Tech debt can be called as elephant in the apartment which the dev team chooses to ignore, they do so at their own risk. Tech debt is basically responsible for a number of issues the team does in creating top quality software quickly, especially when the companies think of more agile approaches. Do you face problems launching quickly? Do you fail to complete testing in continuous two-week iteration? Do you find defects leaking in last product? Development takes a lot more time to complete than actually thought. This means that you have a high amount of tech debt.
Technical debt was phrased by Ward Cunningham to help the non-technological people acknowledge issues related to software development. It is often called code debt or design debt. For instance, you have some functionality that you need to deliver fast. You need to choose to develop the program with the best software development means or you can cut down work to deliver faster. When you cut corners, you have actually incurred tech debt. Thus, technical debt is giving up quality for speed.
In the above instance, debt is strategic and it was a thought out procedure to create debt. For example, if you talk about credit card, when you buy something at the expense of paying in the future, you will be charged an interest on that and it is very important for you to pay out the debt as soon as possible.
Tech debt has its own types of interest. The tech debt codes are tough to sort. Such code is difficult to decipher and understand, thus it takes longer to develop the code than it should.

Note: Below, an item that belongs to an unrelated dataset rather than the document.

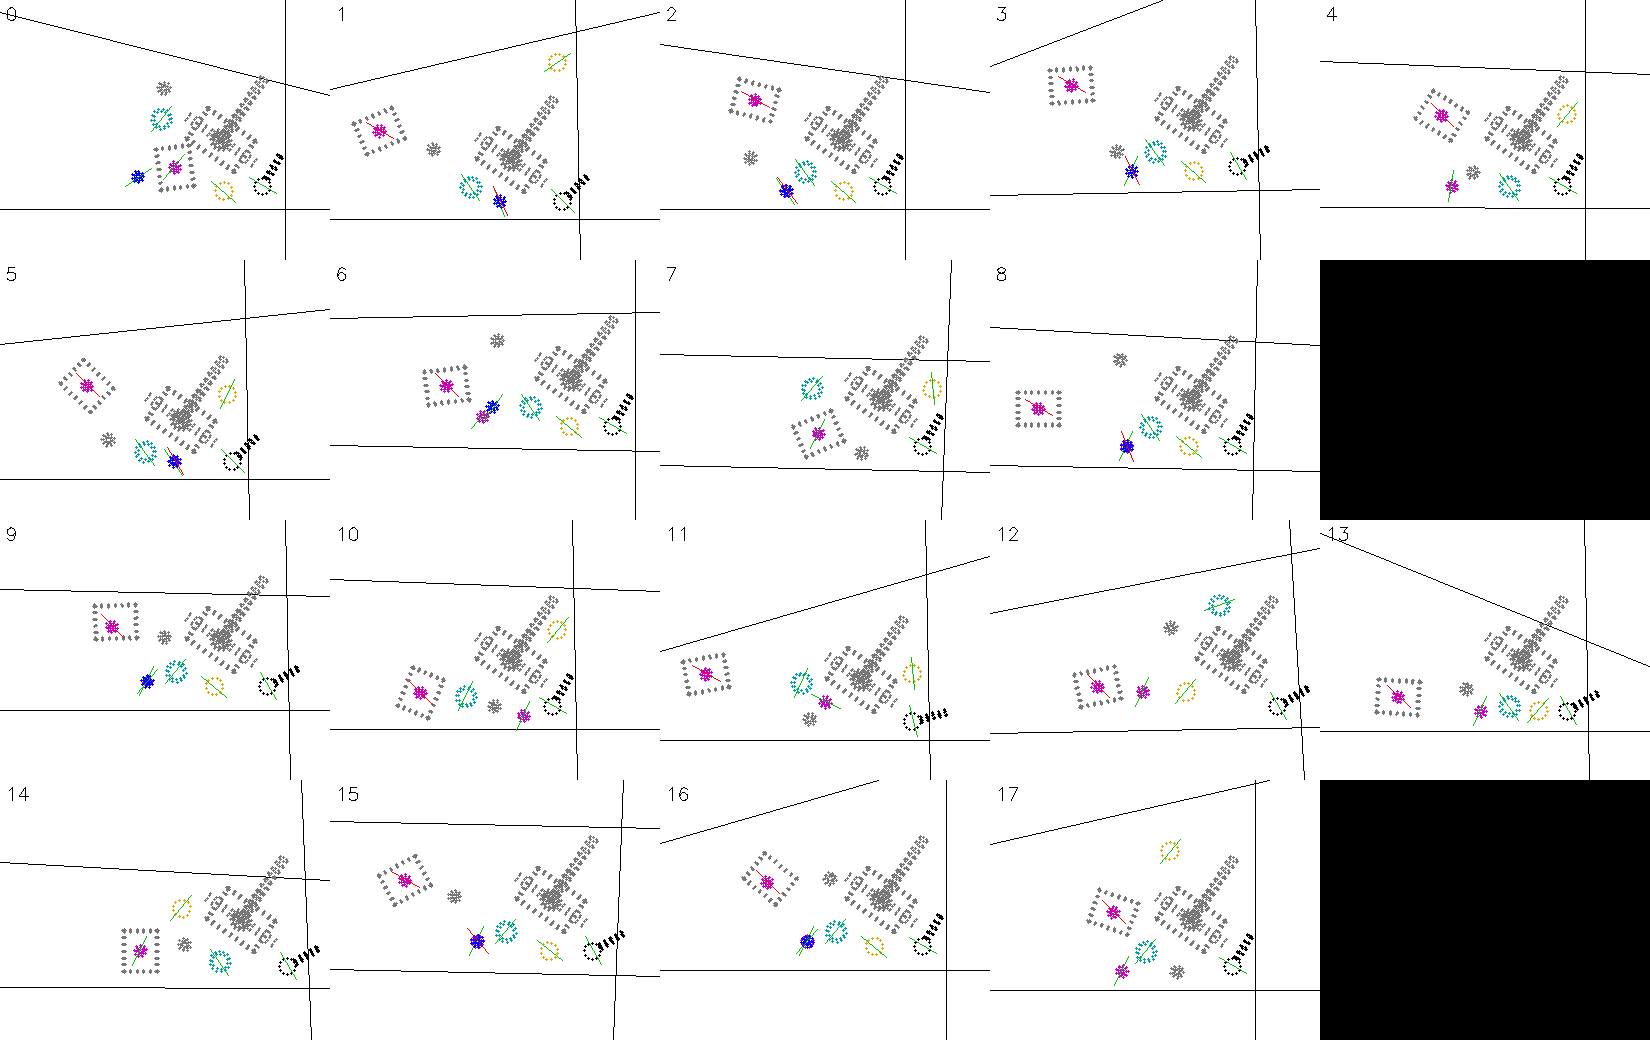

If you think what that one step fix takes so much time than it really should , then possibly, you are paying a big amount of interest on the debt. Suboptimal code causes more defects and larger cycle periods, lower confidence in the software and larger testing cycles thereby leading to dissatisfaction in customers and clients.
Tech debt can eat time, money, effort, repute of the developer and usability. It happens when tradeoff is done in the development procedure. For instance, if a developer is running against a short deadline, he may get ready to compromise on some feature of the software to finish it on time. The thought of “I’ll do it later” is quite appealing.
And, for the time being, that missing spec becomes debt that requires a payout later. And, before you could actually discover, corner cutting actually takes a commonplace and debt continues to grow. Cutback on the important specs could lead to downtime and poor productivity. In a way, the debt is being transferred from the developer to the end user. If it occurs, organizations may question your integrity and reliability and refuse to purchase the future releases of the product. If it happens too many times, you’ll be loaded with debt and only half-ready solutions, leading to your decline in the market.